The Purpose of This Subwoofer Shootout

The purpose of this subwoofer shootout is simple: compare products for performance using measures and techniques as defined by the CEA 2010 standard.   The CEA 2010 standard is a means for measuring the maximum output of subwoofers at the two lowest audible octaves, 16-32 & 32-63 Hz.   Unlike a traditional harmonic distortion number, the CEA number attempts to weight different harmonic distortion components based not only on their amplitude relative to the fundamental, but on their separation in frequency as well. 

 60 hz.jpg

Example of Product with Excessive 3rd Harmonic Distortion
Fundamental Frequency =60 HZ, 2ND = 120 HZ, 3RD = 180 HZ, 4TH = 240 HZ, 5TH = 300 HZ, ETC.

Above is a spectral plot of the output of a 12” subwoofer in a box tuned to 40 Hz.  While this author found this level of third harmonic distortion easily perceptible, I must note that this output would be considered well within the CEA third harmonic distortion limits imposed by the CEA standard.  One of those individuals who had taken part in the creation of the standard has personally voiced opinions to me that perhaps the CEA standard is too lenient.   I have also heard this comment from some of the vendors who submitted product for our own testing.  Those vendors, such as SVSound, who held themselves to a higher standard than the CEA published “acceptable” distortion limits, actually placed themselves at a disadvantage because they had the system “draw the maximum line” at a location lower in distortion than CEA allowed for what it considers to be acceptable at maximum usable output.
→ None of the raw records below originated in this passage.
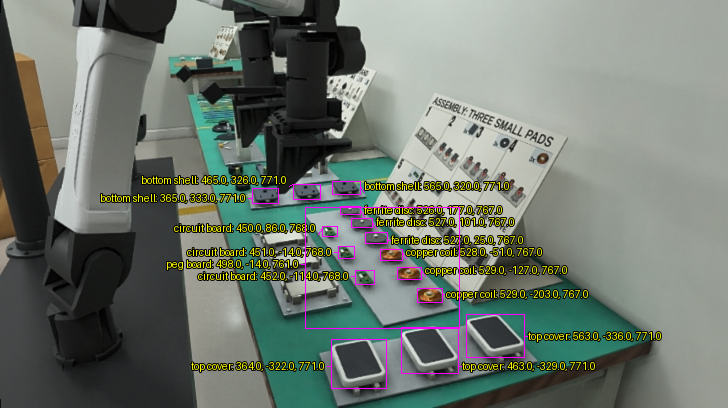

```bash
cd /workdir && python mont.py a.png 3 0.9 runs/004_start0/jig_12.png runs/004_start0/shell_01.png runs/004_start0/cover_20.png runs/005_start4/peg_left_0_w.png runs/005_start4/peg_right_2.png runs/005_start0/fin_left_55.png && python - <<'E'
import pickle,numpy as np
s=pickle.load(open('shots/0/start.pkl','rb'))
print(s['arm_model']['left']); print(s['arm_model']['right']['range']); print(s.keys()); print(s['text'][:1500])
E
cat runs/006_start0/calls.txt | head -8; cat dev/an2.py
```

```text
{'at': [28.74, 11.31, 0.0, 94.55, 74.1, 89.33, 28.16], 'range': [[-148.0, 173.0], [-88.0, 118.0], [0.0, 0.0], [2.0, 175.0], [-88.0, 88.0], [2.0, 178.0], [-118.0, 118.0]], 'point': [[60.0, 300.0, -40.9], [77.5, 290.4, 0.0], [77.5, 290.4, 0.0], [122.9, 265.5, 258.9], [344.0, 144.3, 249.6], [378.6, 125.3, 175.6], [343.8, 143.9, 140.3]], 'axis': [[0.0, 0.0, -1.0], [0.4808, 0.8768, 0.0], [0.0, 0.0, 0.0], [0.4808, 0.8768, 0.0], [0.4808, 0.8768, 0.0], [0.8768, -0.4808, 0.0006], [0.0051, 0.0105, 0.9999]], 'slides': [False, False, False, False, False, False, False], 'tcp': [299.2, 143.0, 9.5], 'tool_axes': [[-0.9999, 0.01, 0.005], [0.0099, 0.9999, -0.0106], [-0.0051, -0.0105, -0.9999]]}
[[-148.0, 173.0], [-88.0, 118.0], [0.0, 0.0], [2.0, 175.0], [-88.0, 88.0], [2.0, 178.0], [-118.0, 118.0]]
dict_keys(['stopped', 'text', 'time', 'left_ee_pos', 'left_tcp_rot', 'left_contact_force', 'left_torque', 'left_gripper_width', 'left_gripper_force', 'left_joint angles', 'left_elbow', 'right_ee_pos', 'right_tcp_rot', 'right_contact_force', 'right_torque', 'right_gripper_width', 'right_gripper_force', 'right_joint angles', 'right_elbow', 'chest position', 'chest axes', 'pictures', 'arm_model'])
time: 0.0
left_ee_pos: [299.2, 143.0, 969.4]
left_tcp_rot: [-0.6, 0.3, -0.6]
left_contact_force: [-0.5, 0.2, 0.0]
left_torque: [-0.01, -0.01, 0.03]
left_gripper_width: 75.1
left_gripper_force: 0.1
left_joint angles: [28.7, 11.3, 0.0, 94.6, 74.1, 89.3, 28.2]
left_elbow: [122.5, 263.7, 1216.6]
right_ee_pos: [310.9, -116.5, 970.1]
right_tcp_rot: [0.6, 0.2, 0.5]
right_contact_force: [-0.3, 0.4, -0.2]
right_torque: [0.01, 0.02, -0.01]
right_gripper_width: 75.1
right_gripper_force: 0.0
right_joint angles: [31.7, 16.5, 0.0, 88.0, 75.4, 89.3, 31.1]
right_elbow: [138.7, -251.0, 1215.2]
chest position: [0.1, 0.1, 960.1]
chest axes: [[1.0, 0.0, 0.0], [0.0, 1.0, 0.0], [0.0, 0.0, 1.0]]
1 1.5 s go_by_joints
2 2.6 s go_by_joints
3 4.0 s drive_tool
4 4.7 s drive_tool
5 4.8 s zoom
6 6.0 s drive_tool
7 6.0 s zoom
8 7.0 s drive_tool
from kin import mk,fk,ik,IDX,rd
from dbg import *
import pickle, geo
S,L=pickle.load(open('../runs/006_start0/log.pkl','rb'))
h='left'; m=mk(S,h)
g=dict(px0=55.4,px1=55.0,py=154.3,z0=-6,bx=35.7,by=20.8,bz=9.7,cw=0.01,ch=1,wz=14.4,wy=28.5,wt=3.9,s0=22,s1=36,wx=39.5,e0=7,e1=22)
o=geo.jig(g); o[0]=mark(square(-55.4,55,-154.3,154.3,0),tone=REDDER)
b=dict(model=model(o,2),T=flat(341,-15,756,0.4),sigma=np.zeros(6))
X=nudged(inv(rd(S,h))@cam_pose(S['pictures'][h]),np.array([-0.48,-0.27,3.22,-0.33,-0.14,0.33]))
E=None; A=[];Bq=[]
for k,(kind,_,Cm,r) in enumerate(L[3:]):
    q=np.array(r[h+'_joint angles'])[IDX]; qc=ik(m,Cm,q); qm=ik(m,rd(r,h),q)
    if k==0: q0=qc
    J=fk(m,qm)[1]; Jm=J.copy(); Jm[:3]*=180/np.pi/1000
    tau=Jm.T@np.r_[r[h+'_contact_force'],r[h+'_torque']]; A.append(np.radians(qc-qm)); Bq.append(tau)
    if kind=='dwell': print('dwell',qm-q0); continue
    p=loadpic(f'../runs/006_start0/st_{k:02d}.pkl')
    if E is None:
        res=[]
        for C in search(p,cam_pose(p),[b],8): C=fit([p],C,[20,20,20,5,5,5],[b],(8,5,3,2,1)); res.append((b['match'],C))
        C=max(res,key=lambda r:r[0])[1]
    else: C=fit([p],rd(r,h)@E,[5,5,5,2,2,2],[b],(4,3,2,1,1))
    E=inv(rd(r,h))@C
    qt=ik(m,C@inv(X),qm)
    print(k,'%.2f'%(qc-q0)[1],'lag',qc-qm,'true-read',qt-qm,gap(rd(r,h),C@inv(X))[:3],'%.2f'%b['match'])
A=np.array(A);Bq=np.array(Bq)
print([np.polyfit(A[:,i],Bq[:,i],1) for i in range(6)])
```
One must bear in mind, that both an amplifier with a built in compressor, as well as a loudspeaker, do not have a brick wall limitation in performance.  (While technically possible to build an amplifier this way, the resultant distortion it would produce when it hit the threshold would be egregious.  Some of you already know it, and refer to this as “Hard Clipping”.)  When an amplifier is rated on power, the number is meaningless if not accompanied by a distortion figure, and whether or not the output is peak or RMS (which most of us think of as continuous instead of transient or short term.)  The same is true when testing subwoofers for maximum output.  You might be able to drive them past their intended maximum limit, but at what price in distortion?  The CEA standard not only attempts to define that limit, but does so in a completely quantifiable way.  Note the graphic below titled Signal Spectrum.

20Hz Fundamental.jpg

20 Hz Fundamental output within CEA allowable distortion limits

Please note the stepped red boundary which looks a bit like the side-view of a staircase.  That red line represents the CEA 2010 Sub-Woofer standard limit on distortion.  It does not represent a certain amount of distortion in absolute terms.  It does shows the acceptable upper limits of distortion as a percentage of the fundamental output. (The test frequency).  Note the center of the large “finger” shape in blue.  It is centered at 20 Hz, in this case the test frequency.  Notice a second finger centered at exactly twice the frequency, 40 Hz.  That is second harmonic distortion.  For this product, that is the dominant distortion when driven at 20 Hz to this output level.  (It may well change if driven harder towards its physical limitations).  Note also, the level of 0dB at the peak output centered at 20 Hz.  This is NOT a measurement of the output in dB relative to any particular sound pressure.  The program captures the signal output, and transforms the signal into a spectrum.  Whatever the sound pressure is at the driving frequency (in this case 20 Hz), this peak value will be considered the reference, or “0 dB” value.  It means that the other frequencies present are measured RELATIVE to the fundamental, which is why distortion can be expressed as a percentage.  Notice that as the harmonic frequency is farther and farther away from the driving frequency, the CEA limitation, (like your ear) is more and more intolerant.  The red stepped line means that the second harmonic distortion can be up to 10 dB less than the fundamental, the third an be up to 15 dB less, the fourth and fifth 20 dB less, and so on. This is weighting the distortion spectrum in a way that corresponds to how the human ear-brain mechanism responds.   Since the distortion components are all below the threshold of the stepped red line, (CEA standard limits) this speaker at this test volume passed. 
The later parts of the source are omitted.